早水親重は、当時小野寺信ひきいる小野寺機関に属していた。小野寺信は参謀本部ロシア課が上海に送り込んだ、蒋介石との直接和平交渉派である。そしてテンピンルーは小野寺機関で翻訳の仕事を得ていた。ピンルーが早水の紹介状を持って文隆を訪ねた、というのはありえる話だろう。

ところで話はすこし脇道にそれるが、上の早水の文章中にある「機関関係者の悪戯(いたずら)的謀略」とは一体何を指すのだろうか。ひとつ考えられるのは、西木正明氏の「夢顔さんによろしく」というノンフィクション小説にも書かれている、ピンルーによる「近衛文隆誘拐事件」のたぐいを指しているのではないかと思う。(許洪新氏も自著で引用している)

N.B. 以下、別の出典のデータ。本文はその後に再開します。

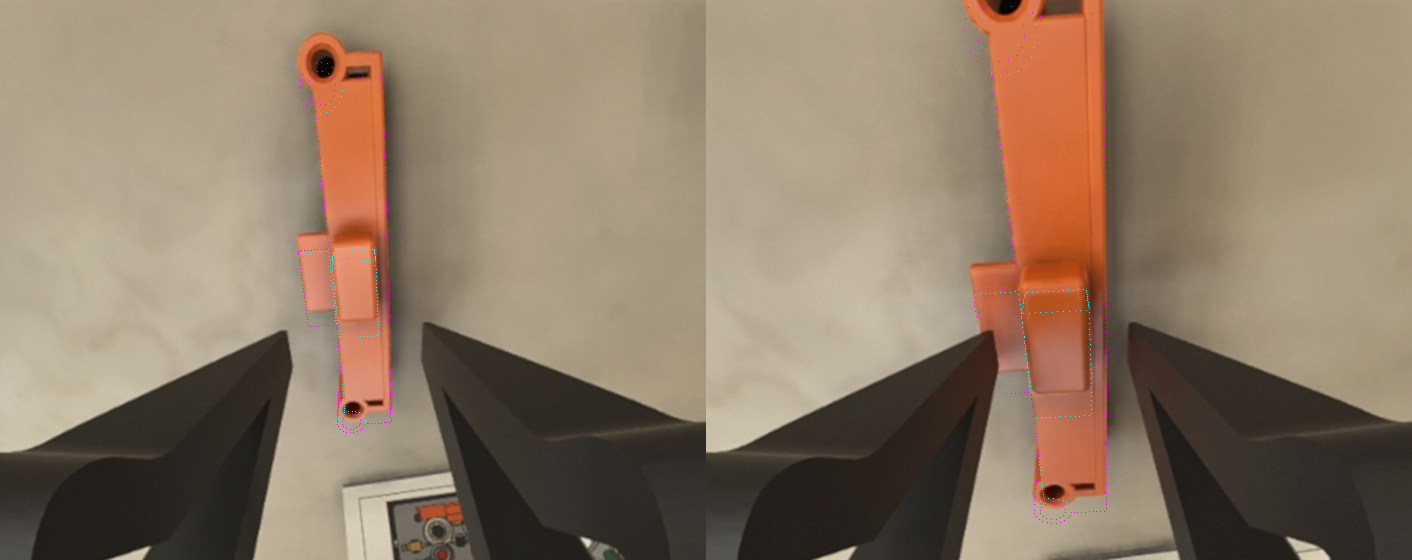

独自の和平運動を展開する文隆を、影佐機関はピンルーから切り離し、上海から追放したくてしょうがなかった。1939年5月、影佐禎昭の命令を受けて、上海領事の岩井英一が外務省あてに打電した、文隆の上海生活を勝手に作り上げた謀略電報の存在は岩井本人が明かしている(岩井英一「回想の上海」)。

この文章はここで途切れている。